Я уступила. Когда сообщила об этом Ламину, он был счастлив — не съездить на сам остров, подозревала я, а из-за возможности сбежать с занятий, — и он весь день договаривался со своим приятелем, таксистом Лолу, о цене поездки туда и обратно. Афро у Лолу было выстрижено так, что стоял гребень, выкрашенный в оранжевый, и он носил широкий ремень с большой серебряной пряжкой, на которой было написано «ЖИГ ОЛО». Похоже, договаривались они всю дорогу туда — двухчасовую поездку, наполненную хохотом и спорами на переднем сиденье под оглушительную музыку регги и множество телефонных звонков. Я сидела сзади — волоф я выучила едва ли больше прежнего, и смотрела, как мимо проплывают заросли: время от времени замечала серебристо-серую обезьянку, еще более удаленные от цивилизации людские поселения, их даже деревнями назвать было сложно, просто две-три хижины вместе, а потом еще десять миль — ничего. Особенно мне запомнились две босоногие девочки, шедшие вдоль дороги, взявшись за руки, — похоже, лучшие подружки. Они мне помахали, и я помахала им в ответ. Вокруг не было ничего и никого, они гуляли по самому краю света — по крайней мере, известного мне света, — и я, глядя на них, поняла, до чего трудно, почти невозможно мне вообразить, как они тут ощущают время. Я могла припомнить себя в их возрасте, конечно, — как мы держались за руки с Трейси и как считали себя «детками 80-х», смышленей, чем наши родители, гораздо современнее. Мы считали себя продуктом отдельно взятого мига, поскольку, кроме оперетт, нам нравились и «Охотники на призраков», и «Даллас»

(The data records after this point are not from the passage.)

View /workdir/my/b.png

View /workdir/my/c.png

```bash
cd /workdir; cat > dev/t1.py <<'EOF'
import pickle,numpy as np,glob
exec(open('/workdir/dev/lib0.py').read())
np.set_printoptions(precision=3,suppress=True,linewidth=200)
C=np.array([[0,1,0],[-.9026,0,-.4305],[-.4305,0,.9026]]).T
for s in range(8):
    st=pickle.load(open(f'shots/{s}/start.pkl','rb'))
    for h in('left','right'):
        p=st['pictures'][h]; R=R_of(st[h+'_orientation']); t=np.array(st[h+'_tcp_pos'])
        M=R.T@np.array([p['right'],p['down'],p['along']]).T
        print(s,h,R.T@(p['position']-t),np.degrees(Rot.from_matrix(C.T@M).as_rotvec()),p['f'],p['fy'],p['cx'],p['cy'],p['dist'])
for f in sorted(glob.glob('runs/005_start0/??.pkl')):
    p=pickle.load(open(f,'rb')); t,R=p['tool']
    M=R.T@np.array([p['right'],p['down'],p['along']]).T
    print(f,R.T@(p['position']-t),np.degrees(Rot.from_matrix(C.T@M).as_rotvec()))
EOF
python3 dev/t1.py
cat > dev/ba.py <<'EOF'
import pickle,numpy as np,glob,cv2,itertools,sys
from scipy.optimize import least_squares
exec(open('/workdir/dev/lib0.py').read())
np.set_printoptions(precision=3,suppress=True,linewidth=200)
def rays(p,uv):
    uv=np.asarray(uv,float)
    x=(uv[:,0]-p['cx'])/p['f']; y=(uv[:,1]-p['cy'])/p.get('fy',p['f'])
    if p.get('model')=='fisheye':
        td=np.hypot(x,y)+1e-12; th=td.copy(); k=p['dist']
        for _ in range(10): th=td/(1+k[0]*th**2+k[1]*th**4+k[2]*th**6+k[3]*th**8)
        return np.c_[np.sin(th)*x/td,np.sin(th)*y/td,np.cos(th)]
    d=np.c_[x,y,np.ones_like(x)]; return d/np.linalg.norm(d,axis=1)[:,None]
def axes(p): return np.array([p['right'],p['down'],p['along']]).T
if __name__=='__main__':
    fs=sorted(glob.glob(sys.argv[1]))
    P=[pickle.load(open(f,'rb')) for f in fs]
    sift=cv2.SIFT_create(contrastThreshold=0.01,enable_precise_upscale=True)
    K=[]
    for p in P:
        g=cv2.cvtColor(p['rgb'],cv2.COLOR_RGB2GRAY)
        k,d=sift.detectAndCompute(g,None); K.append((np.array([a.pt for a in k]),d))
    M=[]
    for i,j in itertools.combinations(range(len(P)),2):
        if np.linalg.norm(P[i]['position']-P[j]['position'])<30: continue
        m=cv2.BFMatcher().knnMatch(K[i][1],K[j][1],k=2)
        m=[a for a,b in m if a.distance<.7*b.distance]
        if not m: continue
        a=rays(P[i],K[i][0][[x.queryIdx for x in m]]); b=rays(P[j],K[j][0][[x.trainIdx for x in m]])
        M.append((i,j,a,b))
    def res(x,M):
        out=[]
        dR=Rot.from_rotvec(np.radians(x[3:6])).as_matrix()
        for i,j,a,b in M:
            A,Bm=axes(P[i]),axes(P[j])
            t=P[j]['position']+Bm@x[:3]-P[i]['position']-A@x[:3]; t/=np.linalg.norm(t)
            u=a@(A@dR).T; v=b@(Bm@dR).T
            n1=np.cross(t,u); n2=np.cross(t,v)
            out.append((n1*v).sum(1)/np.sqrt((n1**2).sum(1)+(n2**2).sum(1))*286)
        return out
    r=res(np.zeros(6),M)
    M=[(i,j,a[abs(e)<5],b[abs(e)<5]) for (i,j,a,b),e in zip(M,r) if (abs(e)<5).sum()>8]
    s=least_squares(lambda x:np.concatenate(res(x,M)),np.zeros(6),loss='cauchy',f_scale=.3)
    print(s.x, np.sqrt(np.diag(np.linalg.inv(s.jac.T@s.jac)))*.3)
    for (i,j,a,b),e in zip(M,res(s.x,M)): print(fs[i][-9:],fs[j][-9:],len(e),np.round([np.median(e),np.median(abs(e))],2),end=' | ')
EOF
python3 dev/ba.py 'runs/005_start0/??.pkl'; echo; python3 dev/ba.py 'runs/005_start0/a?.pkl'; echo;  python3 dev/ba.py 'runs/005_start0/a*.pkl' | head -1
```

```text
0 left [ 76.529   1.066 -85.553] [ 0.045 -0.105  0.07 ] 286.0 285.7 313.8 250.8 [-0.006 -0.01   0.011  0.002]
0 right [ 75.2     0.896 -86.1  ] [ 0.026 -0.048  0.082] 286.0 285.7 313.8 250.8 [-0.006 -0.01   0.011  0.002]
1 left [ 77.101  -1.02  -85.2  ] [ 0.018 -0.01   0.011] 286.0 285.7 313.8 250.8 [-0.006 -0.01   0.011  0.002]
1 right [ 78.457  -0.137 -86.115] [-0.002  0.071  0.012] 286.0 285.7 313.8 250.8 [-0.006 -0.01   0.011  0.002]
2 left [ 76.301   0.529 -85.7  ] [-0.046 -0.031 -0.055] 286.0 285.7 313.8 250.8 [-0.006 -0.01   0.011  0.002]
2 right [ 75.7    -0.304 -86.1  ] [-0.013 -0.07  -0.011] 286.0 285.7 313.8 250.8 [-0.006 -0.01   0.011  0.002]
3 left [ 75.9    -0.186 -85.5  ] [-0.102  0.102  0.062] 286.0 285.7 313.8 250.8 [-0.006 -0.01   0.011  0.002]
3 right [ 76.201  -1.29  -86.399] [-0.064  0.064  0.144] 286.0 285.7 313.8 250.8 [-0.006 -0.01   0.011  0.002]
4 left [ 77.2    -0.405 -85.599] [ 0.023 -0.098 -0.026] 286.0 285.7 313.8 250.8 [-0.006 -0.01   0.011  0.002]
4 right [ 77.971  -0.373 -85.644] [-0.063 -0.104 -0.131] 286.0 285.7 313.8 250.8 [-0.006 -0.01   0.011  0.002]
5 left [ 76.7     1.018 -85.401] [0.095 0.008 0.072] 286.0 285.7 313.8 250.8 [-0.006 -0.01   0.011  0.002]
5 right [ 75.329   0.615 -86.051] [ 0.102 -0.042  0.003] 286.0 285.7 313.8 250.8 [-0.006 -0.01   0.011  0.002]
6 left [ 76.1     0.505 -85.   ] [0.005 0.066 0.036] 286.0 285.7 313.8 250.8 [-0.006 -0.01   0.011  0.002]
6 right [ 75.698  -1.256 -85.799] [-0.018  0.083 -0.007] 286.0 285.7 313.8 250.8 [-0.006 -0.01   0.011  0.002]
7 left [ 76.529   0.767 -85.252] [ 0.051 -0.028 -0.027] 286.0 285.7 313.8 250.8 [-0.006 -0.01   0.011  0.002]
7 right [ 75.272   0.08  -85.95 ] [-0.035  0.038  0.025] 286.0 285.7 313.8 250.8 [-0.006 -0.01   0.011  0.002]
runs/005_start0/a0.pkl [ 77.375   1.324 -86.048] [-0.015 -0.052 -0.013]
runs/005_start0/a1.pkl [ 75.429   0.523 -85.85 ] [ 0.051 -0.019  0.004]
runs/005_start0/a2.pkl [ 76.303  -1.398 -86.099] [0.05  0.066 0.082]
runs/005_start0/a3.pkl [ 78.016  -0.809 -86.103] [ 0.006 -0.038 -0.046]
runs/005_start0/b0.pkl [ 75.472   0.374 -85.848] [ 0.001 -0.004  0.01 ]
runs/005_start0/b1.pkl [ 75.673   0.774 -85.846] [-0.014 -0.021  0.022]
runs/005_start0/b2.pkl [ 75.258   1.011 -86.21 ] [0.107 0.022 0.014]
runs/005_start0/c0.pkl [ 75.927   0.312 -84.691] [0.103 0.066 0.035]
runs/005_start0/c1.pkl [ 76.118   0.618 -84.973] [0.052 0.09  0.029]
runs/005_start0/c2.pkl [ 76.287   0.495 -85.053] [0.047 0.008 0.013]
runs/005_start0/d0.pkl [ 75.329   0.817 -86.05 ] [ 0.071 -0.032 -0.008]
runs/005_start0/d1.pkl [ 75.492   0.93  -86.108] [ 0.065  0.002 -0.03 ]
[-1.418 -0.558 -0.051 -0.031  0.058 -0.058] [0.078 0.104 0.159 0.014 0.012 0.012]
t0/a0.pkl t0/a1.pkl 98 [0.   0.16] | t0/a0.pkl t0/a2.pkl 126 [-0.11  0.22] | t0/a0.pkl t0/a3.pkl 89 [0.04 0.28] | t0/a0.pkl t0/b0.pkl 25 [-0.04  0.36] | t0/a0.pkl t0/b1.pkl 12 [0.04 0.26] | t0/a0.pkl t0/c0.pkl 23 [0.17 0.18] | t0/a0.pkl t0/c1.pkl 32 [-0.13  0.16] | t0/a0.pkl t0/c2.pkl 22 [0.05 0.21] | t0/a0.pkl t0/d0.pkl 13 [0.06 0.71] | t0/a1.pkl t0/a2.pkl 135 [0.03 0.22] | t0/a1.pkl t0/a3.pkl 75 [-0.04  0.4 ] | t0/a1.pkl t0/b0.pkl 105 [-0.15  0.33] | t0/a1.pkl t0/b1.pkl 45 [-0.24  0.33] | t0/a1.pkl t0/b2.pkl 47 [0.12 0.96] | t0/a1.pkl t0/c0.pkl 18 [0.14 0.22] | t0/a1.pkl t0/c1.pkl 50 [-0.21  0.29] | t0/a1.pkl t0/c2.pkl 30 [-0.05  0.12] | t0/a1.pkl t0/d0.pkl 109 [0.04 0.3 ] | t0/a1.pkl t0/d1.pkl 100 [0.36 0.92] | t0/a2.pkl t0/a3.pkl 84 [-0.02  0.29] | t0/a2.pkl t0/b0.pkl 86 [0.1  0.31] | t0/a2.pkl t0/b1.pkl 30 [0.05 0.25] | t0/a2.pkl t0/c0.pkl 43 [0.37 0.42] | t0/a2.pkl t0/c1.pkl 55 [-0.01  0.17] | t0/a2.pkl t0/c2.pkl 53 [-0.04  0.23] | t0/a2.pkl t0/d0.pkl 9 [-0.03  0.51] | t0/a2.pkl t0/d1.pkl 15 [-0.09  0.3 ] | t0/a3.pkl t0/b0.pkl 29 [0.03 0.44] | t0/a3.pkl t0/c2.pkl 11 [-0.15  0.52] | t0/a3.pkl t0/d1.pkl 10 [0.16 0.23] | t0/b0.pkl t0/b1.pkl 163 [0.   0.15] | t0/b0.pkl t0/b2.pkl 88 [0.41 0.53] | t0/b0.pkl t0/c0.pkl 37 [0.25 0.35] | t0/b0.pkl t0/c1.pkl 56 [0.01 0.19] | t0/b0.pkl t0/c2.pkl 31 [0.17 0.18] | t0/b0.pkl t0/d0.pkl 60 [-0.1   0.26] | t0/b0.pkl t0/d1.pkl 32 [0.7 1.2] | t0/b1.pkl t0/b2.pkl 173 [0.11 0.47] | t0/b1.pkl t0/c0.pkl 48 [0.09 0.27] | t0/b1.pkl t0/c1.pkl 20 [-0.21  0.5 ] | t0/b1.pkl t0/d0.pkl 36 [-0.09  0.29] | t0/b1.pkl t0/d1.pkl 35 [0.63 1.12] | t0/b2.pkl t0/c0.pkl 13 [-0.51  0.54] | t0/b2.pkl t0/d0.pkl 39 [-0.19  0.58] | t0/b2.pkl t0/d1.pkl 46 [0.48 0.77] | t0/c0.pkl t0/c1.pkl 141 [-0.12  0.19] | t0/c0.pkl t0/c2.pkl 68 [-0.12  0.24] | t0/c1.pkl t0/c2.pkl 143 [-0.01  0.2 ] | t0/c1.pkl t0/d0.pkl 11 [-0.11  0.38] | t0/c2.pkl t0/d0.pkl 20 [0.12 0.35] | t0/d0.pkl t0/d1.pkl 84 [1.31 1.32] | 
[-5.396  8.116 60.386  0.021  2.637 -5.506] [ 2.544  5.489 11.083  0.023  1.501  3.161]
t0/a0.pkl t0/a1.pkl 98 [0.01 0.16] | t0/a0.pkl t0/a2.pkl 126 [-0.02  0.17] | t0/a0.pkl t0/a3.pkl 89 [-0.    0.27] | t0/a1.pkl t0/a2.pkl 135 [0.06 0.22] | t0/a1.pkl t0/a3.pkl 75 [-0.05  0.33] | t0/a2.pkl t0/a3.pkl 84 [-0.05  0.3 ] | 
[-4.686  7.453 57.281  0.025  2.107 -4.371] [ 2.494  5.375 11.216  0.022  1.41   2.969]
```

[160], и леденцовые флейты. Мы ощущали, что у нас во времени есть свое место. Какой человек на земле так себя не чувствует? Однако, маша тем двум девочкам, я заметила, что не могу выкинуть из головы мысль, что они — вневременные символы девичества либо детской дружбы. Умом я понимала, что это вряд ли, но другого способа думать о них у меня не было.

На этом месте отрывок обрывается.